VOZ DE LA COMUNIDAD GUATEMALTECA EN LOS ESTADOS UNIDOS • LOS ANGELES CALIFORNIA, FEBRERO 16 - 28 2,006
No. 116 • AÑO 16 • CIRCULACION QUINCENAL

Reportaje Especial
Rigoberta Menchú embustera
[Parte I]
Rigoberta Menchú embustera
[Parte II]
Rigoberta Menchú embustera
[Parte III]
Rigoberta Menchú embustera
[Parte IV]





Rigoberta Menchú embustera
[Parte IV]
Por David Horowitz, Miami
Diarioexterior.com, Madrid

Casi tan notable como el propio timo e indicador del enorme poder cultural de sus autores materiales es el hecho de que la revelación de la mentira de Rigoberta no ha cambiado nada. El comité del Nobel ya ha rehusado reclamar su premio, los miles de cursos universitarios que hicieron de su libro un texto obligatorio para los estudiantes americanos continuarán haciéndolo, y los redactores editoriales de las principales instituciones de prensa ya han defendido sus falsedades con los mismos argumentos que los partidarios del timo de Tawana Brawleys hicieron famosos: incluso aunque miente, dice la verdad.

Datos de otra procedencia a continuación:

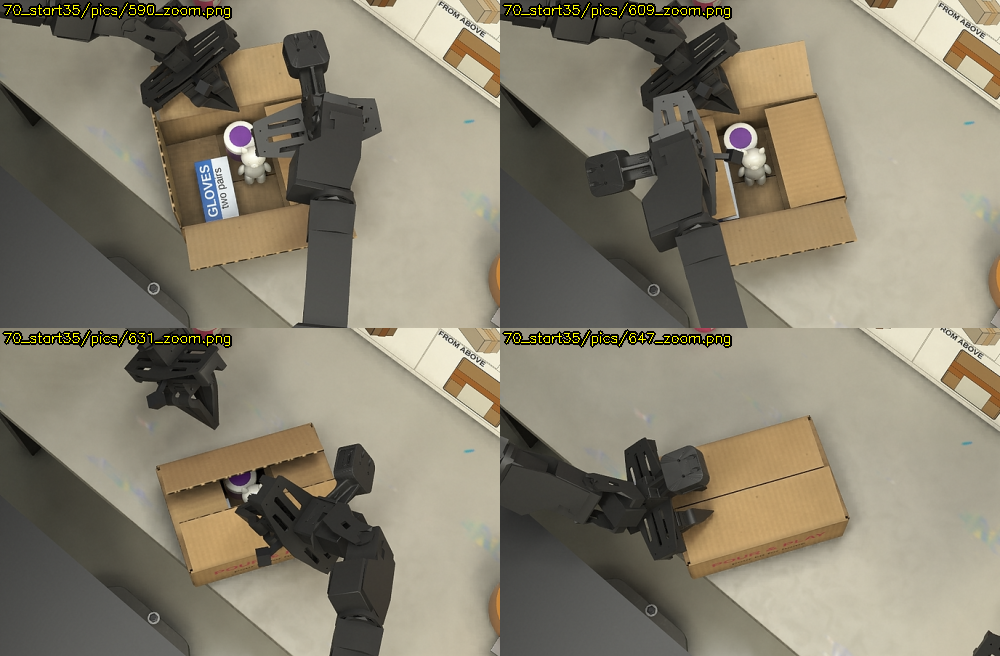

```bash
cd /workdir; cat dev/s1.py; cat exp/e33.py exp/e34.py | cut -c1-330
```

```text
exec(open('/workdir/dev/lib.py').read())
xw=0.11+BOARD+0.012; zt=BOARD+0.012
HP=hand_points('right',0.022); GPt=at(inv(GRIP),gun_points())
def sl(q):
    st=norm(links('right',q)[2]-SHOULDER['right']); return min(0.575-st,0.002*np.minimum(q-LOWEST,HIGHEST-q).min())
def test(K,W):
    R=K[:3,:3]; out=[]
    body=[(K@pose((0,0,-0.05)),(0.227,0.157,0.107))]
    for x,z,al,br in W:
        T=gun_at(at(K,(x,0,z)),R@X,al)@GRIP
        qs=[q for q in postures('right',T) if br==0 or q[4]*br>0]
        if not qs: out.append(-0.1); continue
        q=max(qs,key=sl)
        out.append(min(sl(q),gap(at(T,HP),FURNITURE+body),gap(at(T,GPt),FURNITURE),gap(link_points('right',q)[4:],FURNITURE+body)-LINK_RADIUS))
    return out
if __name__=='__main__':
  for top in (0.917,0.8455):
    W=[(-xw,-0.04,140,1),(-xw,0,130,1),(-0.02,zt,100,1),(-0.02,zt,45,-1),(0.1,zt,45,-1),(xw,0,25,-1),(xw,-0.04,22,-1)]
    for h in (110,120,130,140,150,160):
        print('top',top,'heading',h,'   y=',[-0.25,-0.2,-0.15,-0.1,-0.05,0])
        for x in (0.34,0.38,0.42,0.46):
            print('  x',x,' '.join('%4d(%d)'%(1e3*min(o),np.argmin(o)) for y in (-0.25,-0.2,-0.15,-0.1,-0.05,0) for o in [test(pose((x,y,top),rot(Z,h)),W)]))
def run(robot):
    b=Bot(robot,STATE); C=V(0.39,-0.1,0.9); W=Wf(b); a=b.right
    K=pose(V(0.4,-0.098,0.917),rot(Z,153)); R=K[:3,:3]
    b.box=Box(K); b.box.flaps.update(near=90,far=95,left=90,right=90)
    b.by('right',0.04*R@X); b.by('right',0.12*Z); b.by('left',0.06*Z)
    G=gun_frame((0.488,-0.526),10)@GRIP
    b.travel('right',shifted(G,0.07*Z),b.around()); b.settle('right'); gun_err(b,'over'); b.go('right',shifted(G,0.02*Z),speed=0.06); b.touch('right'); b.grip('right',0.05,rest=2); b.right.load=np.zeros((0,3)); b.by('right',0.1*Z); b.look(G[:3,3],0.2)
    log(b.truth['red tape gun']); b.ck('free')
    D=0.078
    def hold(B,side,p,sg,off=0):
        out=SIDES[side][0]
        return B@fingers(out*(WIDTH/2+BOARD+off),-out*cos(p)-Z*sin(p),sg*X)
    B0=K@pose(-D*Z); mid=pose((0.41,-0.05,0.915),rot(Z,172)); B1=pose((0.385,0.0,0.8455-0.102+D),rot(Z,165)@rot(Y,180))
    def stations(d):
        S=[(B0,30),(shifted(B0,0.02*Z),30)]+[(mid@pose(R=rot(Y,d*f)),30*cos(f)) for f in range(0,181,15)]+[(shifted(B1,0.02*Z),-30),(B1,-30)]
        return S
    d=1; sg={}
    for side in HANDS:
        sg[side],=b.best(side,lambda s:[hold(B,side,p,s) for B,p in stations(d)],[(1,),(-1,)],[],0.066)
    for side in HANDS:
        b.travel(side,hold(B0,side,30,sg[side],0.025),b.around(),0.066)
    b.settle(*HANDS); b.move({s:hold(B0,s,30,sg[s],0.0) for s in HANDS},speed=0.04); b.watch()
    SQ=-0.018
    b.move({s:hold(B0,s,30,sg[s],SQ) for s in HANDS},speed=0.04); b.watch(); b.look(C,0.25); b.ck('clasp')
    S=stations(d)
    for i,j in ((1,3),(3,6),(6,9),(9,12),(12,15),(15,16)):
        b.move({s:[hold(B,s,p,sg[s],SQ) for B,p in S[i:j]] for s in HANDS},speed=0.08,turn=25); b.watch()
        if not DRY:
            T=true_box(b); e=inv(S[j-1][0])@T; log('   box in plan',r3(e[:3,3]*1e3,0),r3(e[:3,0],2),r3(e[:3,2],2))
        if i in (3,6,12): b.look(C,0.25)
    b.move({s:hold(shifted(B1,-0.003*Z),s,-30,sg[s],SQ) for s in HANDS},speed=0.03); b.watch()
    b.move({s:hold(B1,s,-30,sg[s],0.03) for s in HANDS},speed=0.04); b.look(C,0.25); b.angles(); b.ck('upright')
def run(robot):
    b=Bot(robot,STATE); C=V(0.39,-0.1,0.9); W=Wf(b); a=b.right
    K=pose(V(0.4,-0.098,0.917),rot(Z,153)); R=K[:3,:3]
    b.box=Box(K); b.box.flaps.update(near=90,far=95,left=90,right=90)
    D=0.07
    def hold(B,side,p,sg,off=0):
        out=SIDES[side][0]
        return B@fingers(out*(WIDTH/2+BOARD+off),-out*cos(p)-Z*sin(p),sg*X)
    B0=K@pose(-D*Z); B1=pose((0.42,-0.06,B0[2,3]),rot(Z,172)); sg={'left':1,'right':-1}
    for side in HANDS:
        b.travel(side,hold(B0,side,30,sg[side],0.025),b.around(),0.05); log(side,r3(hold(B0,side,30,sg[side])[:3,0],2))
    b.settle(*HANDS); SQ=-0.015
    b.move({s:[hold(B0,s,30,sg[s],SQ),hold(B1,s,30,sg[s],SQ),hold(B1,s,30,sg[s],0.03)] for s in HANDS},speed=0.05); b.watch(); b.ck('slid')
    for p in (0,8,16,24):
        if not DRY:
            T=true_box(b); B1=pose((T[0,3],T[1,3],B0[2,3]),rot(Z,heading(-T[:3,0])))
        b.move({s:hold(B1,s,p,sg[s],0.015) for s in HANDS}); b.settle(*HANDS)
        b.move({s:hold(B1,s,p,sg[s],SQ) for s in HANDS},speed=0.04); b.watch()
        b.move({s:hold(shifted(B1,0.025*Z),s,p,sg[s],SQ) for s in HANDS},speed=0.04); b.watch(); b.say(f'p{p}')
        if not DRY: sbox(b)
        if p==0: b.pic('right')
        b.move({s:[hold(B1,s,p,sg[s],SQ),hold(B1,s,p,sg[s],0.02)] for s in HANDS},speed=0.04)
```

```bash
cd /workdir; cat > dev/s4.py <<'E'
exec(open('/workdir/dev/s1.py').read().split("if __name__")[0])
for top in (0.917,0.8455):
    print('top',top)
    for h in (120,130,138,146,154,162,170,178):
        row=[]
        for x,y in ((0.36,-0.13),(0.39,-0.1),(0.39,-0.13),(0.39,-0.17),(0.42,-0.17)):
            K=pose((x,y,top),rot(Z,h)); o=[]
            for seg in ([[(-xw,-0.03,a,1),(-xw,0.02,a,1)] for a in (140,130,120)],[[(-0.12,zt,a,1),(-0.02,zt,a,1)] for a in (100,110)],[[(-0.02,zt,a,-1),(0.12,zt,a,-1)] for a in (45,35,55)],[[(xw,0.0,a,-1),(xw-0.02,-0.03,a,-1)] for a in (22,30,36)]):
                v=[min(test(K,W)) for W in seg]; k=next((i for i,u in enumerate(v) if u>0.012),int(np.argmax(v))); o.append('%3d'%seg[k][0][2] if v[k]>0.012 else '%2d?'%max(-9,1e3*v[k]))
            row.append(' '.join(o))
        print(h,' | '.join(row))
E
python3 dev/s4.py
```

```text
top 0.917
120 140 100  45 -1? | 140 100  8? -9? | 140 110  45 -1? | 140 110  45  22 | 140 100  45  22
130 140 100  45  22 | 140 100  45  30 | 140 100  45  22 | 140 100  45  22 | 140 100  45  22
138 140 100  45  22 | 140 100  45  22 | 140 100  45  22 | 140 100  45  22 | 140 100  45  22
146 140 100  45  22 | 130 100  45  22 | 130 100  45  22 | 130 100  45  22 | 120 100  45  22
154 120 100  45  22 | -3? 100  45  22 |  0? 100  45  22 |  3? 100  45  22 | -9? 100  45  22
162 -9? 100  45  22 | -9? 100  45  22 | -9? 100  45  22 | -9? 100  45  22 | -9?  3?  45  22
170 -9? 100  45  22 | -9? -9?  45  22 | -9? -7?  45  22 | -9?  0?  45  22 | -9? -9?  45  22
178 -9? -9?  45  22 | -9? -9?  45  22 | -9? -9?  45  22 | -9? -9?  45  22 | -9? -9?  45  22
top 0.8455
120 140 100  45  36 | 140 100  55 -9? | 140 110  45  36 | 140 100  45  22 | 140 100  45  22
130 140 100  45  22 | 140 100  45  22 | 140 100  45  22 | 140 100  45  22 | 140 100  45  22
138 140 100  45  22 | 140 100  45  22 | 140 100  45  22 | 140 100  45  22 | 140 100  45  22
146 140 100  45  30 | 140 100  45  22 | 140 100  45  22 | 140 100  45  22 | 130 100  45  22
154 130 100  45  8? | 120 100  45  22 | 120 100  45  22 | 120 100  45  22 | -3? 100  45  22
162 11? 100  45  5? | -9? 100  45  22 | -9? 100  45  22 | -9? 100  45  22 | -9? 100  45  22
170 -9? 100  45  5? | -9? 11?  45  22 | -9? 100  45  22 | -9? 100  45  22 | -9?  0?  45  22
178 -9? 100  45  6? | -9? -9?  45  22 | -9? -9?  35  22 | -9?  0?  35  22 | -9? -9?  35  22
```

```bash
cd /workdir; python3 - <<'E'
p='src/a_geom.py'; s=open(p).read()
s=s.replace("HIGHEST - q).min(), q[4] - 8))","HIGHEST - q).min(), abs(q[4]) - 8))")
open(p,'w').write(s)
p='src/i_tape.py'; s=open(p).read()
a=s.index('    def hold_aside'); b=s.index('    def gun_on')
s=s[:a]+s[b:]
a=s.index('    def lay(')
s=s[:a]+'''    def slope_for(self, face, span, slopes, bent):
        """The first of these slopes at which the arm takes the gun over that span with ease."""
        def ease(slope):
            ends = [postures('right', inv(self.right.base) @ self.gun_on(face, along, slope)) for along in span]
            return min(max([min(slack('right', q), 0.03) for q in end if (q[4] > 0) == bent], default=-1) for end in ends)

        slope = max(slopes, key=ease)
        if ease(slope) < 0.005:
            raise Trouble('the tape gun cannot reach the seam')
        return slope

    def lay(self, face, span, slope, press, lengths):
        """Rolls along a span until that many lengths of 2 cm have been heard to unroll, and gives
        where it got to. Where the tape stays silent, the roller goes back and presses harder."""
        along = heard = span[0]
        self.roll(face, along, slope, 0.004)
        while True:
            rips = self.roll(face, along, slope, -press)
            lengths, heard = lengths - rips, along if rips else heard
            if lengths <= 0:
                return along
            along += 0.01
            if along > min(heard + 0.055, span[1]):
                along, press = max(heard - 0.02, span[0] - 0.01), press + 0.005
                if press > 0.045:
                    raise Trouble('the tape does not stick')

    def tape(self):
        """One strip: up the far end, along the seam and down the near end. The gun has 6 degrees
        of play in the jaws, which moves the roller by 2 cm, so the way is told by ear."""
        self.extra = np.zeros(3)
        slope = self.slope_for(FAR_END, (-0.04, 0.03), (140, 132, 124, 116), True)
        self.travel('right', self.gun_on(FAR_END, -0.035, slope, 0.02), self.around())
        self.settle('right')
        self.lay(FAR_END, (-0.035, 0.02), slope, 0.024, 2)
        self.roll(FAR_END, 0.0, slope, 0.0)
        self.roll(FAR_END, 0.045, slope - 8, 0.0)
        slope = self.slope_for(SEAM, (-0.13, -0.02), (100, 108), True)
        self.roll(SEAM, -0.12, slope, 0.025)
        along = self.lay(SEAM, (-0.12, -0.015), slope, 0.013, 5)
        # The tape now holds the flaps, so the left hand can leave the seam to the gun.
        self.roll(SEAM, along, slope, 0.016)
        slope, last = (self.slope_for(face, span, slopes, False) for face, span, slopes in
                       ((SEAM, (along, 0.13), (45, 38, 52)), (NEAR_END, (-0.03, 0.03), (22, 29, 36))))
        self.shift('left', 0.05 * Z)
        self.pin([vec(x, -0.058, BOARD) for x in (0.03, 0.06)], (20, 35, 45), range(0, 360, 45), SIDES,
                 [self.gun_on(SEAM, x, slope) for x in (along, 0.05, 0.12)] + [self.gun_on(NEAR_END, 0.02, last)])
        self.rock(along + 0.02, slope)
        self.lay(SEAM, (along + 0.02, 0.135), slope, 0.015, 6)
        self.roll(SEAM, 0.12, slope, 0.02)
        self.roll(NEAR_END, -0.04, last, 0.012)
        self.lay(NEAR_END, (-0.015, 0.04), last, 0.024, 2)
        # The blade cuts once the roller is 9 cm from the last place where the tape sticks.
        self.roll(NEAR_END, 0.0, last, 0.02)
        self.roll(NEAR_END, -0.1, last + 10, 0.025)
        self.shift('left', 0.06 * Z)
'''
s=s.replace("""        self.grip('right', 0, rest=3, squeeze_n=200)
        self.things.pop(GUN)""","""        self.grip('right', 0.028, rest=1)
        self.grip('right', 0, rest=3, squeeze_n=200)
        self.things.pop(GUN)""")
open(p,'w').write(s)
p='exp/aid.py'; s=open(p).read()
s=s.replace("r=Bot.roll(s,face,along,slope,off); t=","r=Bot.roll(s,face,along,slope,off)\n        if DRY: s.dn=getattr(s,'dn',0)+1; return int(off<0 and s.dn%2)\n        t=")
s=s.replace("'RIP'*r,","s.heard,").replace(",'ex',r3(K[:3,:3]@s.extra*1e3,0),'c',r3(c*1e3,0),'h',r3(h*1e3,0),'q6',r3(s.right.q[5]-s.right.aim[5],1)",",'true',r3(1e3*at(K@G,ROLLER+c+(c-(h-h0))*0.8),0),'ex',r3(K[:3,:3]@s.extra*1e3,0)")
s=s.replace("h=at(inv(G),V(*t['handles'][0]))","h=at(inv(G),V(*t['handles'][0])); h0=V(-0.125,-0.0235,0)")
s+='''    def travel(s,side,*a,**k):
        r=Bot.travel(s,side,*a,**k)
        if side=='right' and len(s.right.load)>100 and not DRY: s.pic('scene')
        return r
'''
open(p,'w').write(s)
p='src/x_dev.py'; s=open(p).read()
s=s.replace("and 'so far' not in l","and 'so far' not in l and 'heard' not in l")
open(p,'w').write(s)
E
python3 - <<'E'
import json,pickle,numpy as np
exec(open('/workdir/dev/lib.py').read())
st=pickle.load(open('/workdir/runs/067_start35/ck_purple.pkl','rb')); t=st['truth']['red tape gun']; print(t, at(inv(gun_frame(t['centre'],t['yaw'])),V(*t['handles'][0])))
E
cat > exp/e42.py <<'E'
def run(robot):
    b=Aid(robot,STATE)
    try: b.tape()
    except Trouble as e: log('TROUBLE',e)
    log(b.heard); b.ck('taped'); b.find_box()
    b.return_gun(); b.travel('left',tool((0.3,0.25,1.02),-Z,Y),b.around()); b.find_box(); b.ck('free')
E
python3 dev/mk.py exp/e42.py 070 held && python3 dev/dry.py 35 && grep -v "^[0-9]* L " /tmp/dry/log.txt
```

En un editorial en respuesta a estas revelaciones típico de las reacciones de la prensa, el Los Angeles Times sacó brillo a la enormidad de lo que han labrado Rigoberta, los terroristas guatemaltecos, la izquierda francesa, la comunidad internacional izquierdista de “derechos humanos”, los compañeros de viaje del comité del premio Nobel y los radicales en posesión de la comunidad académica americana. Al tiempo que reconocen que hay algo que no encaja, el Times concluye que sería incorrecto empañar toda la causa por los excesos del libro de Rigoberta. “Tras las mentiras iniciales, el aparato internacional de activismo de los derechos humanos, el periodismo y la academia cooperaron para exagerar la calamitosa condición de los campesinos, cuando un simple relato de la verdad habría sido suficiente”.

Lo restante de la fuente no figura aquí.